Mangupura, balibercerita.com –
Sejumlah siswa SD di Kabupaten Badung menerima buku paket pembelajaran dalam kondisi rusak. Informasi yang diterima menyebutkan, buku rusak tersebut sudah sempat dibagikan kepada siswa di Kecamatan Mengwi, bahkan temuan serupa juga terjadi di Kecamatan Kuta Selatan.
Salah satu buku yang diterima siswa diketahui diterbitkan pada tahun 2021, namun diberikan dalam kondisi rusak. Hal ini pun menjadi perhatian serius Dinas Pendidikan, Kepemudaan, dan Olahraga (Disdikpora) Badung.
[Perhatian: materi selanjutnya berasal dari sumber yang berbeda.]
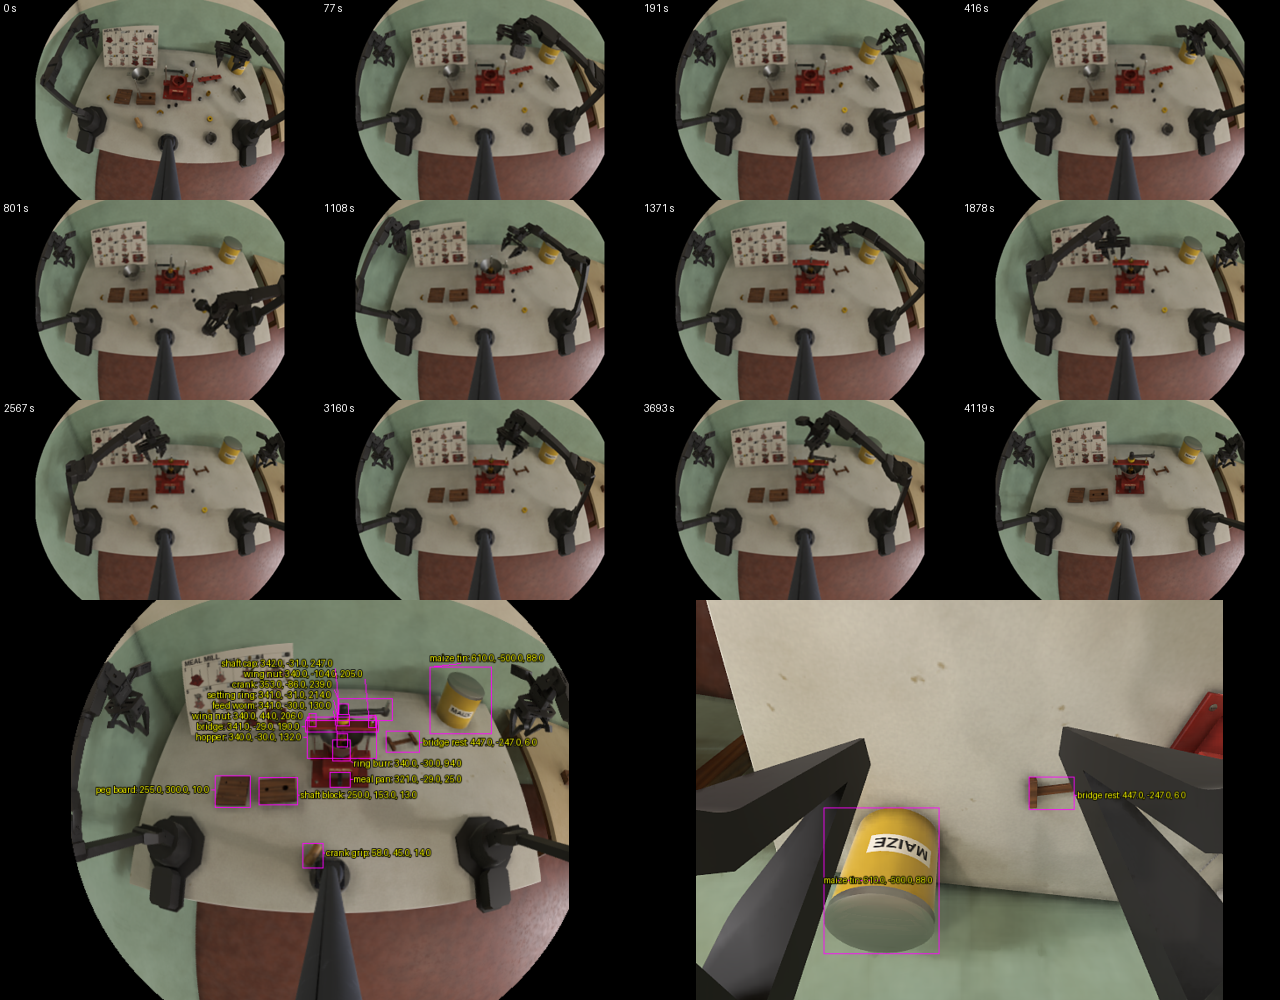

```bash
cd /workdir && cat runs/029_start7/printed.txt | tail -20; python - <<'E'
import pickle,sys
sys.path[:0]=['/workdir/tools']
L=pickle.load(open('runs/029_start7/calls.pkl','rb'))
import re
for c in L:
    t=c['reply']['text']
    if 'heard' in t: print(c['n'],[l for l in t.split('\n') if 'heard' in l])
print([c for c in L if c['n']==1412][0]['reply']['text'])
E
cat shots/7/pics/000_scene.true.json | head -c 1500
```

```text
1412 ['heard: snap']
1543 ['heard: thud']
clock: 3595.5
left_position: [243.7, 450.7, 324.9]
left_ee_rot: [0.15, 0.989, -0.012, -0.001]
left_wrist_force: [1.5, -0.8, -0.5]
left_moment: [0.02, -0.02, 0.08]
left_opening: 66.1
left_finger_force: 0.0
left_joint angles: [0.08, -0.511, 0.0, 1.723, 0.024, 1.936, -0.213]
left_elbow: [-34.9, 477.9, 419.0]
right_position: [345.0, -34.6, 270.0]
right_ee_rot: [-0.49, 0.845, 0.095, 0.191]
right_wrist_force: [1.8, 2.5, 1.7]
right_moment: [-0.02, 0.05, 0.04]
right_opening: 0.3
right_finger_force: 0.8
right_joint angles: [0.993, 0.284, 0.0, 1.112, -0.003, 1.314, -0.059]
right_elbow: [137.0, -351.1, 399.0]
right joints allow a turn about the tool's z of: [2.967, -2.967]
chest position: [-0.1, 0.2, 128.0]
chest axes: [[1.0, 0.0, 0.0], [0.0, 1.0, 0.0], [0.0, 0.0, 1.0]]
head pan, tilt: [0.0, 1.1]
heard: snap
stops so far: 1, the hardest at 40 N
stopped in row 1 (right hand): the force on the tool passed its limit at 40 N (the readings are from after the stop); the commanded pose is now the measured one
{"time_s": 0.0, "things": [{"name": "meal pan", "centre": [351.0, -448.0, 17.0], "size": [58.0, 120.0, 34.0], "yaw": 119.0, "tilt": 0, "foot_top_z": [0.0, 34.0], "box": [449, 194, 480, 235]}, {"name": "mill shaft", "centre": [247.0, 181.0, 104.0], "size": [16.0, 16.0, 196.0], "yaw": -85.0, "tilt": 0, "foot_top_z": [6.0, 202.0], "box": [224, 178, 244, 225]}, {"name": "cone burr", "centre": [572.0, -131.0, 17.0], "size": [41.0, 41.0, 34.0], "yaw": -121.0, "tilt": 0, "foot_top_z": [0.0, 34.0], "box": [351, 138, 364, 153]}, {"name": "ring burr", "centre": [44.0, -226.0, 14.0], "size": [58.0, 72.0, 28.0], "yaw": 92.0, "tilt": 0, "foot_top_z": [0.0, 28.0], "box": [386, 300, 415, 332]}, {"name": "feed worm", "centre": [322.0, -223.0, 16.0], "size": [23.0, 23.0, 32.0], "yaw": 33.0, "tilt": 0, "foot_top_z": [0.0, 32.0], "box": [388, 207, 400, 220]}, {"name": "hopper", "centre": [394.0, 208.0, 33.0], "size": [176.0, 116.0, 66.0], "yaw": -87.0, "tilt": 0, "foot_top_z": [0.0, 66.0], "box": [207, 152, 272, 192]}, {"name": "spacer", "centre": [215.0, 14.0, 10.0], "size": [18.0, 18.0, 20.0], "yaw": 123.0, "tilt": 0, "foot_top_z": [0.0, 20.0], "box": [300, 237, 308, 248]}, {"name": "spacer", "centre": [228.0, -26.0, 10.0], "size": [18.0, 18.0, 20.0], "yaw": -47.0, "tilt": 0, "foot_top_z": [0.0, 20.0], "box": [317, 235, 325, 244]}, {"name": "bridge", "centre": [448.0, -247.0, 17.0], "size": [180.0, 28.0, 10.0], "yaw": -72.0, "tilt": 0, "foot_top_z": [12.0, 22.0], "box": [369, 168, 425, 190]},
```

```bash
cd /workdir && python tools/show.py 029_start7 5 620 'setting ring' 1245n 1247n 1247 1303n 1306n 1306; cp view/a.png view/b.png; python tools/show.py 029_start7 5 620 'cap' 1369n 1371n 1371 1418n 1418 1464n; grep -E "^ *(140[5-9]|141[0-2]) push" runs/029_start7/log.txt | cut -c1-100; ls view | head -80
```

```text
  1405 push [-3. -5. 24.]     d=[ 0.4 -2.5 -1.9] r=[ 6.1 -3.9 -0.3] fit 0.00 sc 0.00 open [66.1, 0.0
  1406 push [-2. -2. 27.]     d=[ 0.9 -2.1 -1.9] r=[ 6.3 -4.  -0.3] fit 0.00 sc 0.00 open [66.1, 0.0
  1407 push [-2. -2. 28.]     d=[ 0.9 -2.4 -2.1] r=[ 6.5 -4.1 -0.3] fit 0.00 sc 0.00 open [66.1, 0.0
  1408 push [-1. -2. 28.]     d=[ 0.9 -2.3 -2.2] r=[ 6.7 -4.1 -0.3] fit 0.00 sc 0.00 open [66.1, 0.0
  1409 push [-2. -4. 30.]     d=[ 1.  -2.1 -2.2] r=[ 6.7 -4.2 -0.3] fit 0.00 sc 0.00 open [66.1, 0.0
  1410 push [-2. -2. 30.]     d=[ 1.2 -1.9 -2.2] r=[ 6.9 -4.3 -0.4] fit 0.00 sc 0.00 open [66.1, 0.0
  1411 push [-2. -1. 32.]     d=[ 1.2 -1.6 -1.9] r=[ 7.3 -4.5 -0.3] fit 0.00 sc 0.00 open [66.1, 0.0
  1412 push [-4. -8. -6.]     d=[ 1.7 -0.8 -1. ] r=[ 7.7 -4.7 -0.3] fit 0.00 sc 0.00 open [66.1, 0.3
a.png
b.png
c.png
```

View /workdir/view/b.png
Kabid Pendidikan Sekolah Dasar Disdikpora Badung, Rai Twistyanti Raharja mengatakan, pihaknya telah berkoordinasi dengan sekolah yang membagikan buku tersebut. Dari hasil komunikasi, sekolah mengakui memang memberikan buku dalam kondisi rusak, tetapi hanya untuk dipakai sementara. “Sudah dijelaskan oleh guru kalau buku itu digunakan sementara sampai September ini,” ujar Rai, Selasa (26/8).
Ia memastikan, buku-buku rusak itu nantinya akan diganti menggunakan dana Bantuan Operasional Sekolah (BOS) pada anggaran perubahan tahun 2025. “Memang sudah disiapkan anggarannya di BOS perubahan,” ungkapnya.
Rai menegaskan, tanggung jawab mengganti buku berada di pihak sekolah. Dengan demikian, buku yang digunakan siswa harus diganti dengan kondisi yang layak. “(Harus melalui) pengadaan dari dana BOS,” ucapnya.
Lebih lanjut, ia menjelaskan bahwa pengadaan buku paket memang tidak diakomodasi langsung oleh Disdikpora Badung, melainkan menjadi kewenangan masing-masing sekolah dengan memanfaatkan dana BOS. “Kami juga tidak ada mengkoordinir soalnya pembelian buku, jadi kita menyesuaikan kembali dengan kebutuhan masing-masing satuan pendidikan,” jelasnya. (BC9)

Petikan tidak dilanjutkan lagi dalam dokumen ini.